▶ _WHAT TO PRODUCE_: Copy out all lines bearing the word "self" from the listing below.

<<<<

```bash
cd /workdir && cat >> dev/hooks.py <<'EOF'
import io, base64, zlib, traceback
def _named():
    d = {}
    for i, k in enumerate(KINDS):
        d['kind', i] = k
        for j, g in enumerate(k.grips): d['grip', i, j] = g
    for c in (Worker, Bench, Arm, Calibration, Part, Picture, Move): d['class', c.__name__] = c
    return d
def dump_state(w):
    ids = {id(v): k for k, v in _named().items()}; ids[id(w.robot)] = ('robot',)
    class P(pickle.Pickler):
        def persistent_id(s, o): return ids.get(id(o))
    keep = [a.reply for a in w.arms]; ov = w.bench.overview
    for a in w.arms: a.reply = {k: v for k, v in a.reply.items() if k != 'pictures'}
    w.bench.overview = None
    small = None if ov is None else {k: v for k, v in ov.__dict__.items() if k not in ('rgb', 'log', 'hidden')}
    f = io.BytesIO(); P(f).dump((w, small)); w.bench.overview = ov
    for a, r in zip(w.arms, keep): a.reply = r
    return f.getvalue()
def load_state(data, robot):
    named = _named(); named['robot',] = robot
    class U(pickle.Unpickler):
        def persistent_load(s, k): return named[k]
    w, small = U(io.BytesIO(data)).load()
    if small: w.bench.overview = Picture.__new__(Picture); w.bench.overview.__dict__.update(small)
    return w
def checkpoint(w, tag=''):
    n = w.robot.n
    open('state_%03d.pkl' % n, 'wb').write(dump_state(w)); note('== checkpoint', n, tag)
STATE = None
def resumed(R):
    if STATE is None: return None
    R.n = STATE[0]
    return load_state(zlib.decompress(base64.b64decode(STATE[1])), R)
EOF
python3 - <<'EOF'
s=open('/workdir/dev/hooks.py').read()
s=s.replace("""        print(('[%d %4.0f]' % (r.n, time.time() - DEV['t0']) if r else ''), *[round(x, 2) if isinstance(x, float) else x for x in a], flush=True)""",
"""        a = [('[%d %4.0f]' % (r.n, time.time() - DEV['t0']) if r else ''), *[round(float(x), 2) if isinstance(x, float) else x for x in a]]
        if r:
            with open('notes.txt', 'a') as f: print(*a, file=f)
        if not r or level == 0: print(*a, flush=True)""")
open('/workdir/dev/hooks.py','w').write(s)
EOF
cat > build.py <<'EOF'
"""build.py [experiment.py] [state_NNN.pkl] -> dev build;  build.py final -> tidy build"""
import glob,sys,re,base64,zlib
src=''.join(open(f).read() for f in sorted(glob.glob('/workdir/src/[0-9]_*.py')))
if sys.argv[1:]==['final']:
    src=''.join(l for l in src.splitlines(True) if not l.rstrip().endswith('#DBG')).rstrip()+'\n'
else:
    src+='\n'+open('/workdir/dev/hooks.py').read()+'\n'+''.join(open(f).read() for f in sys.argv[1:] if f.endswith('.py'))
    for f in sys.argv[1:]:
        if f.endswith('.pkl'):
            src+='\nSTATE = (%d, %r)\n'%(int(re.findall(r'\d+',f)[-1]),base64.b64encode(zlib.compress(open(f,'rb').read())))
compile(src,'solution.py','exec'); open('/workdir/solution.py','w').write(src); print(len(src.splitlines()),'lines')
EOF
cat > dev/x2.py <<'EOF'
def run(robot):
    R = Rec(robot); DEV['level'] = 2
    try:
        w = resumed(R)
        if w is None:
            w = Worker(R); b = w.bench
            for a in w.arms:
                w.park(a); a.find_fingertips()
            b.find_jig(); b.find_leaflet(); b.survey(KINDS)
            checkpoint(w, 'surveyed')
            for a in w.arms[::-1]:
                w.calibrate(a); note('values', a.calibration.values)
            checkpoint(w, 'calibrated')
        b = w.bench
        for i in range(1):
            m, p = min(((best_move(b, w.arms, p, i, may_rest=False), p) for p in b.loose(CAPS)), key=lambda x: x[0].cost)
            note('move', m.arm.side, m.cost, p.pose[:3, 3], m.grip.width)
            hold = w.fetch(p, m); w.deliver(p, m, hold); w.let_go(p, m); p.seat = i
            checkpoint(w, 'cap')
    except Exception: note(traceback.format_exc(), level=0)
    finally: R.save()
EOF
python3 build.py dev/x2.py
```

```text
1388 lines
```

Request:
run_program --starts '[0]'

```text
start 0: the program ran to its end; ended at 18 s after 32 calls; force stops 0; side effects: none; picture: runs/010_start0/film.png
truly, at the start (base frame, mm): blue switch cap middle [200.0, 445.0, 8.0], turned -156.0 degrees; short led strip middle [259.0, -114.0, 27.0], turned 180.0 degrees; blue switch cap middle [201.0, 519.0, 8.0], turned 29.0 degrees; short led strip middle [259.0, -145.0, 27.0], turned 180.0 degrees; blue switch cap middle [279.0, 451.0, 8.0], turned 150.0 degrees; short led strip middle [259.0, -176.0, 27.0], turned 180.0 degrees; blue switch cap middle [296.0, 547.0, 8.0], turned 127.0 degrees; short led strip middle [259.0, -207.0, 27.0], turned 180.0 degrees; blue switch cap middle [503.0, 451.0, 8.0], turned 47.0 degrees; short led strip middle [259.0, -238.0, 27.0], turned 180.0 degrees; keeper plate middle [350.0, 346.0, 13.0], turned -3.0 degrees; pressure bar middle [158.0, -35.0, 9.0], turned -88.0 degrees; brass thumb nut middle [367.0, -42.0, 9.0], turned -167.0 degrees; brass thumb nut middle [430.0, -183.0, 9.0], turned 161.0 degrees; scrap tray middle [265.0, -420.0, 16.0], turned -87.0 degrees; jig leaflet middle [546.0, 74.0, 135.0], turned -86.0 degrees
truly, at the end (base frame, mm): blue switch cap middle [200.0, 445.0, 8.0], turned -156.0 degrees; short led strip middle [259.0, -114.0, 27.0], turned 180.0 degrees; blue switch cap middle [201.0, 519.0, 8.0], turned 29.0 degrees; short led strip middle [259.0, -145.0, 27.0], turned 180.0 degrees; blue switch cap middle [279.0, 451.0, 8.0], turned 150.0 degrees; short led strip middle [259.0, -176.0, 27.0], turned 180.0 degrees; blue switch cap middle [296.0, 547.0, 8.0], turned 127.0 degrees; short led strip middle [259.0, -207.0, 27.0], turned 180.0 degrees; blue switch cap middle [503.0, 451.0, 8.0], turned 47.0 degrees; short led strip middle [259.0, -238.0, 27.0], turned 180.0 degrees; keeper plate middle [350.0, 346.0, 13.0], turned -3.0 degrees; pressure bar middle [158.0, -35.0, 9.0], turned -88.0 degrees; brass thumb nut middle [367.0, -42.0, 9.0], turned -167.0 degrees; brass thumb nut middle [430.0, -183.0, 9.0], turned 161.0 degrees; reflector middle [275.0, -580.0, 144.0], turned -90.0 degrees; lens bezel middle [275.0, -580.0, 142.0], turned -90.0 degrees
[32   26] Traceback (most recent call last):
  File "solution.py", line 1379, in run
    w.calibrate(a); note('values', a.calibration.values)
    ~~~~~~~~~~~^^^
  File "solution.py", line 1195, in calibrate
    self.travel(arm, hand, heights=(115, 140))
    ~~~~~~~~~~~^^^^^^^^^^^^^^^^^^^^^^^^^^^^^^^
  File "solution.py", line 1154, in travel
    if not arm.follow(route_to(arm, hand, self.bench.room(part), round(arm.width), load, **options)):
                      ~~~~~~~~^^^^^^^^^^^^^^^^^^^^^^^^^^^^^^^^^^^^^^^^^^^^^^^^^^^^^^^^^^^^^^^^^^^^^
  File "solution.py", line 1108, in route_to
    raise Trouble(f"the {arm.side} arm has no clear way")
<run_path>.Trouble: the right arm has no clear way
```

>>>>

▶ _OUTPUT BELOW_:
    self.travel(arm, hand, heights=(115, 140))
    if not arm.follow(route_to(arm, hand, self.bench.room(part), round(arm.width), load, **options)):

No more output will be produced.